The Red Danube: Hungary Counts the Costs of an Ecological Disaster

by Thomas Ország-Land (February 2011)

A carcinogenic red dust is settling over a 40 square-kilometre disaster area in Western Hungary. It has been devastated by a flood of caustic sludge released by the ruptured dam of a waste reservoir serving an aluminium production plant. This is probably the worst ecological catastrophe ever experienced in Central Europe.
 
Ten people were killed. The calamity has caused serious burns and respiratory injury to many, destroyed or damaged hundreds of homes, farms and businesses and precipitated enormous lasting environmental damage. It has also exposed many urgent and hitherto virtually unconsidered questions facing this formerly communist-dominated region over disaster relief and management, transparency in commercial development planning and the establishment of an industrial safety culture. The European Union (EU), to which much of this region belongs, may well examine these issues during Hungary’s six-month turn at the organization’s rotating presidency that began on January 1.
 
The broken reservoir near the Slovenian, Slovakian and Austrian borders had been identified by the International Commission for the Protection of the River Danube as one of some 100 serious threats to the environment of Europe’s second-longest waterway. Its list includes 32 contaminated sights in Hungary alone, 25 in Romania and 18 in Slovakia. Many dumps are sited along the vulnerable flood plains of the Danube basin that sustains some 83m people in 19 countries.
 
Viktor Orbán, the Hungarian prime minister, blames Magyar Aluminium Rt. (MAL), the owners of the local Ajkai Timföldgyár plant, for the red sludge disaster. “Everyone would have perished if this thing had struck at night,“ he declared. “What irresponsibility! I cannot find words.”
 
Three counties are still in a state of emergency. This is an area of gentle, cultured, rolling hills and ancient churches north of Lake Balaton, hitherto a traditional playground of Europe. Its fertile slopes support vineyards thriving on the region's famous volcanic soil. The rich and varied wildlife stock of the local woodlands has been for generations a magnet for hunters and nature lovers. But the well-watered valleys are now marred by the carcases of deer and wild boar as well as smaller game marked by the lethal red mud.
 
The plant employing 1,100 local people has resumed production — although specialists have warned that a second rupture of the reservoir walls may still be possible. The financial assets of the company have been frozen and its management placed under government supervision. Emergency legislation has been passed by Parliament in Budapest to provide for its effective re-nationalization.
 
Árpád Bakonyi, a 30% shareholder of MAL and one of the 30 wealthiest Hungarians, is a close business associate of Ferenc Gyurcsány, the former prime minister whose socialist administration was recently replaced by Orbán’s ultra-conservative government following landslide elections in April.

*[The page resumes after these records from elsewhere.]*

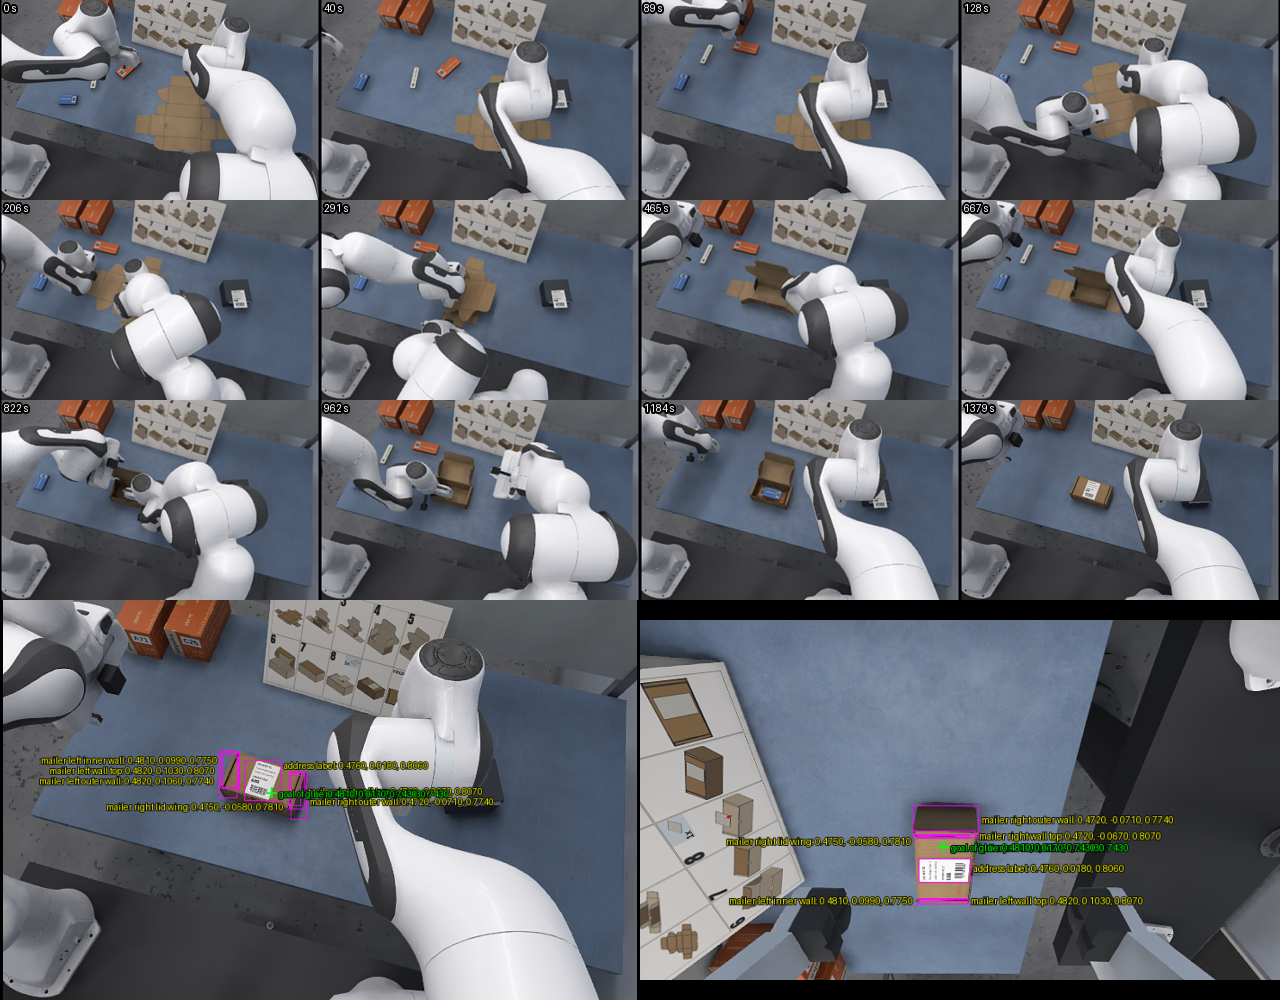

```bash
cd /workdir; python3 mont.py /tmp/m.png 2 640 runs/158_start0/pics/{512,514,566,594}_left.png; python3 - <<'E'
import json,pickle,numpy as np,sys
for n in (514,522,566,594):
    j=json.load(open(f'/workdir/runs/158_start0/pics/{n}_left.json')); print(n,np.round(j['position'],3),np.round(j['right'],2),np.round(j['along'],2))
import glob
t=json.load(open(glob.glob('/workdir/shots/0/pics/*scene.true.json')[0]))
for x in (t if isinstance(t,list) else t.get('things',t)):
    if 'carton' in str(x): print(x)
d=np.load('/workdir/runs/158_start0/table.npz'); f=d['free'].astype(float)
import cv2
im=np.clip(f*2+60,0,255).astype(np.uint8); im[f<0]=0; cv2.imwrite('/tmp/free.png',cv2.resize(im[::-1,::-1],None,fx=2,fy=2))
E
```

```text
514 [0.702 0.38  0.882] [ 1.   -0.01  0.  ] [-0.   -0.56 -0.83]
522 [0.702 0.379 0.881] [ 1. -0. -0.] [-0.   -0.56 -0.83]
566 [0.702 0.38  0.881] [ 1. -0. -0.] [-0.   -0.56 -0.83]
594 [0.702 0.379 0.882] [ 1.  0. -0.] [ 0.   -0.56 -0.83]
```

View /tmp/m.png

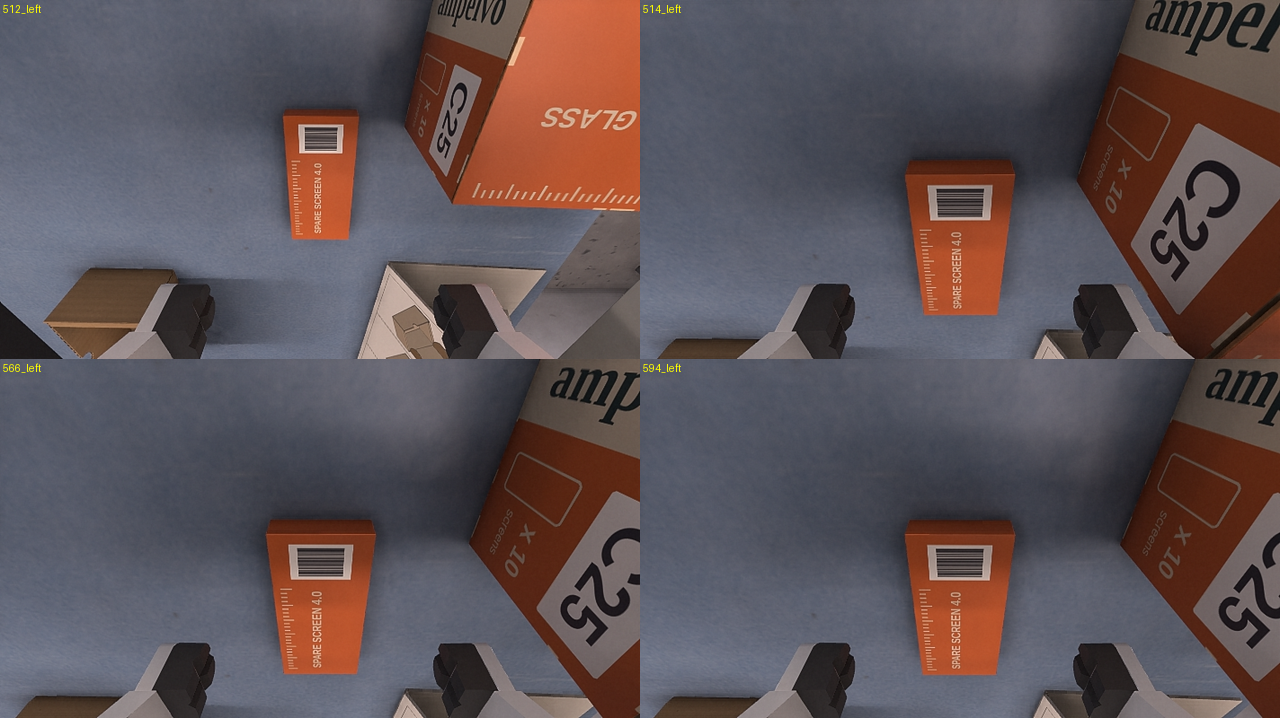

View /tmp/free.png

Bakonyi‘s son Zoltán, the managing director of the company, was arrested on criminal negligence charges. He was released by a judge two days later in the absence of evidence.
 
György Bakondi, the newly appointed government commissioner for disaster mitigation and management, announced less than a month after the flood that all similar waste reservoirs elsewhere in the country had been immediately inspected and found entirely reliable. But Hungarian environment protection groups believe that potential disasters are looming in seven waste reservoirs north of Budapest holding 12m tons of red sludge.
 
Mayor Károly Tili of Kolontár, the town worst affected by the flood, responds that the authorities had issued a safety certificate for the local reservoir only days before the disaster. “My people are entitled to be very distrustful,” he observes. “We need help — but we cannot trust a word of advice that we receive.“
 
The dams enclosing the 300×450-metre MAL waste reservoir burst in the afternoon of October 4, releasing 1m cubic-metres of highly alkaline sludge, a byproduct of aluminium manufacture, containing arsenic and a potent mixture of heavy metals. The flood inundated low-lying areas of Kolontár and the adjacent towns of Devecser and Somlóvásárhely. It struck without warning, wrecking homes, toppling cars and heavy farm machinery and ruining agricultural lands.
 
Local people speak of a “red tsunami”. They were totally unprepared. A small child was torn by the tide from the arms of her stunned mother. A farmer was swept to his death from his four-wheel drive vehicle when he set out to rescue neighbours.
 
Some 800 Kolontár residents were briefly evacuated. Some 6,000 others in Devecser were ordered to prepare for evaluation at short notice in case the weakened walls of the chemical waste pool should release a second deadly torrent. Ominous movements and fresh cracks are still appearing in the dykes, but the authorities have now erected a second, 1,500-metre long emergency structure to prevent a repeat of the calamity.
 
The sludge has reduced Kolontár’s lush parks and gardens into burnt wastelands. Public health crews equipped with protective gear are racing to remove the debris of the disaster from the residential areas. A bridge spanning a stream crossing Kolontár has been re-built. The streets are being sprinkled, but the dry weather has turned the sludge into a ubiquitous, fine, ochre-red toxic dust carried by the winds.
 
A communique issued by the Hungarian Academy of Sciences asserts that the air is safe to breathe provided it is done through appropriate filters — which, as a rule, the residents do not use. One sighs: “The academicians can say what they like. I know what I feel. I feel sick when I breathe in the open for more than a few minutes.”
 
The government’s efforts to lay the blame on MAL has encouraged insurance companies to decline to compensate property owners on the grounds that the dam burst was probably not a natural disaster. Some residents said they experienced immediate financial pressure from their mortgage providers because their ruined homes had lost their collateral value. The government proposes to provide an emergency 100,000-forint grant to each affected family towards the cost of medicines and winter fuel.
 
MAL denies liability, but it has offered to set up a 1.5bn-forint ($7.3m) sympathy fund for victims. Zoltán Illés, the secretary of state for the environment, reckons the company will pick up a 20.1bn-forint fine. MAL has a listed capital base of 3bn forints. The company was privatised in 1995 when many obsolete, polluting state-owned enterprises passed into private hands at huge profits. It has access to technologies employed in the West for the conversion of such wastes into harmless substances, but it has never employed them.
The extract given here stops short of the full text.